Q:趣味に使えるまとまった時間を取るのが難しい…。それでも効果はあるの?
A:はい、10〜30分程度の短時間でも十分に効果があります。まずは、軽い散歩や部屋の片付けなど、スマホから離れて何かに集中する時間を作ることが大切です。少しでもスマホから離れる時間があれば、脳の疲れがリセットされ、気分を切り替えやすくなります。
Q:デジタルデトックスに向いている趣味は何?
A:「五感を使うもの」や「手先を動かすもの」がおすすめです。
・散歩
・読書(紙の本)
・料理
読書を趣味にする場合は、なるべく紙の本を選ぶようにしましょう。スマホやタブレットで見ていると、通知に意識が逸れたりしやすいため、デジタルデトックスを目的にする読書にはあまり向いていません…。紙の本にすることで、紙の質感やめくる動作に集中でき、ブルーライトによる視覚的な疲れも抑えられます。

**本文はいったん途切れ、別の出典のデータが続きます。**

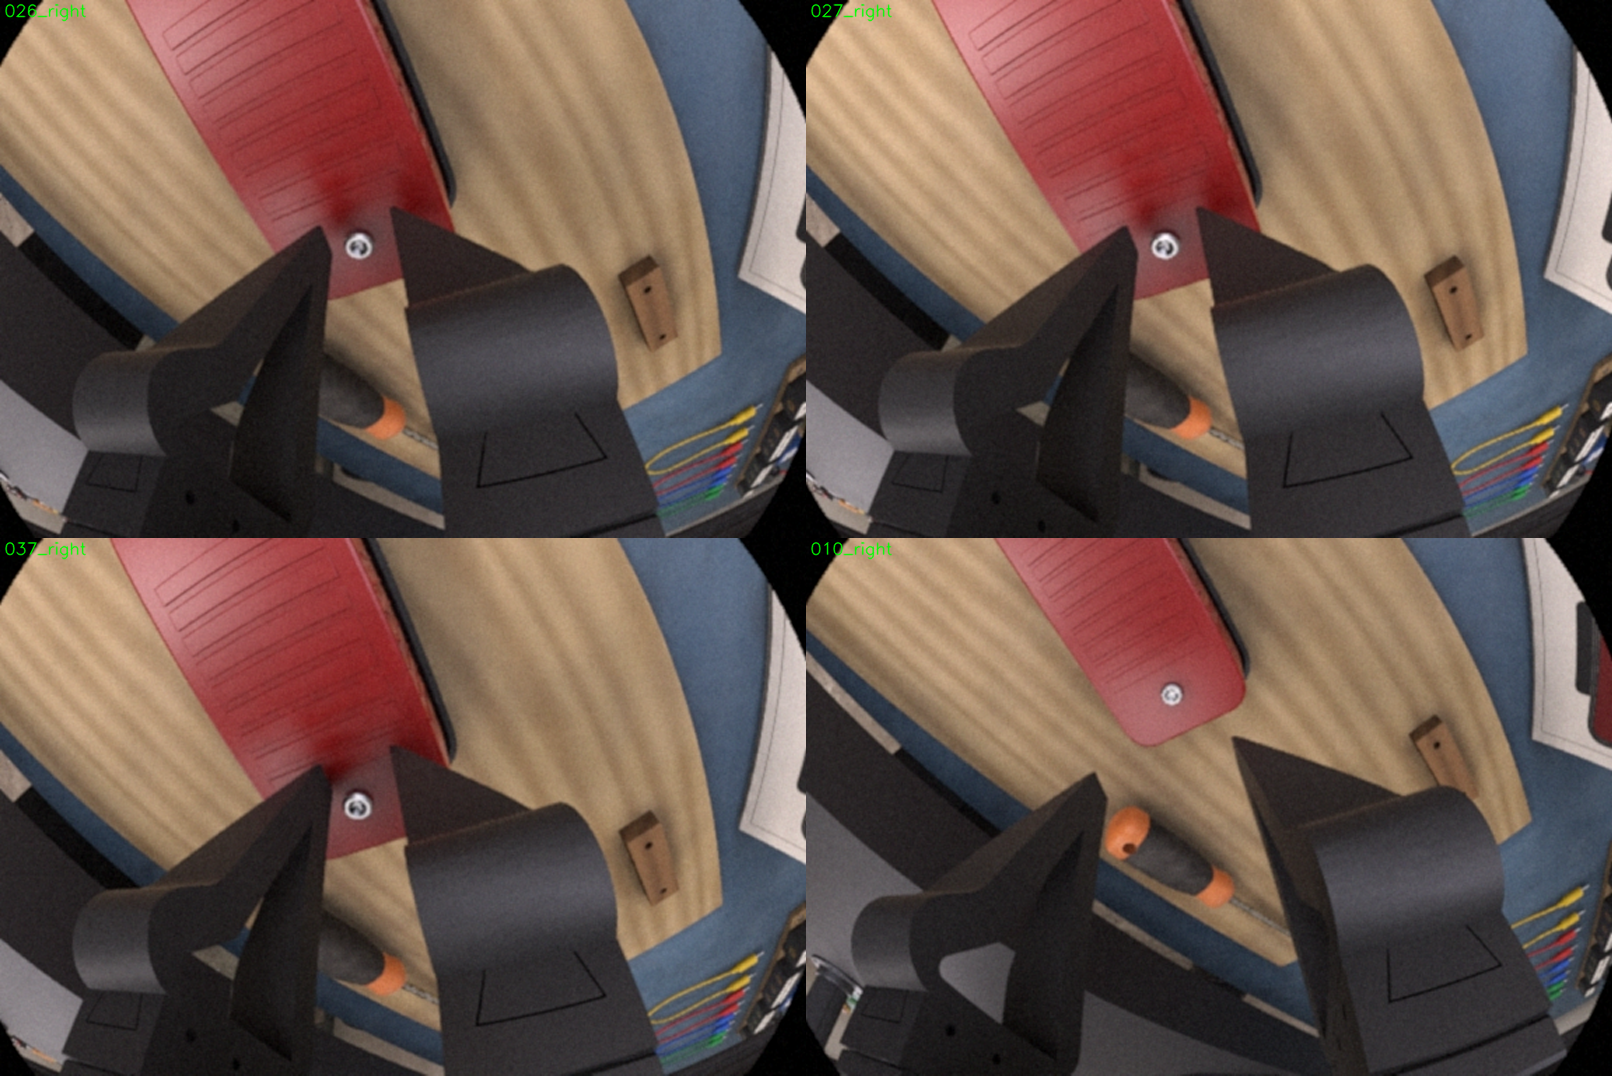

Q:趣味を始めたけどあまり楽しくない…。すぐに飽きてしまったときはどうしたらいい?
A:デジタルデトックスのための趣味は、上達や継続がゴールではないため、すぐにやめてしまっても問題ありません。「合わない」と気づけたことを一つの収穫と捉え、別の興味があることに軽く触れるなど、気分に合わせた気楽な付き合い方を優先するのがポイントです。
まとめ|デジタルデトックスは「やめる」より「向け先を変える」
デジタルデトックスは、スマホやSNSを我慢して遠ざけることではなく、意識の向き先を変えることが目的です。
・デジタルデトックスは「完全にやめる」ことが目的ではない
・趣味は意識を自然に切り替えるための手段
・短時間でも気分転換につながることが大切
・合わない趣味は無理に続けなくていい
大切なのは、今の自分のデジタル疲れに合った方法を選ぶことです。「やめる」ことに力を使わず、楽しめる時間を増やし、無理のないデジタルデトックスにつなげていきましょう。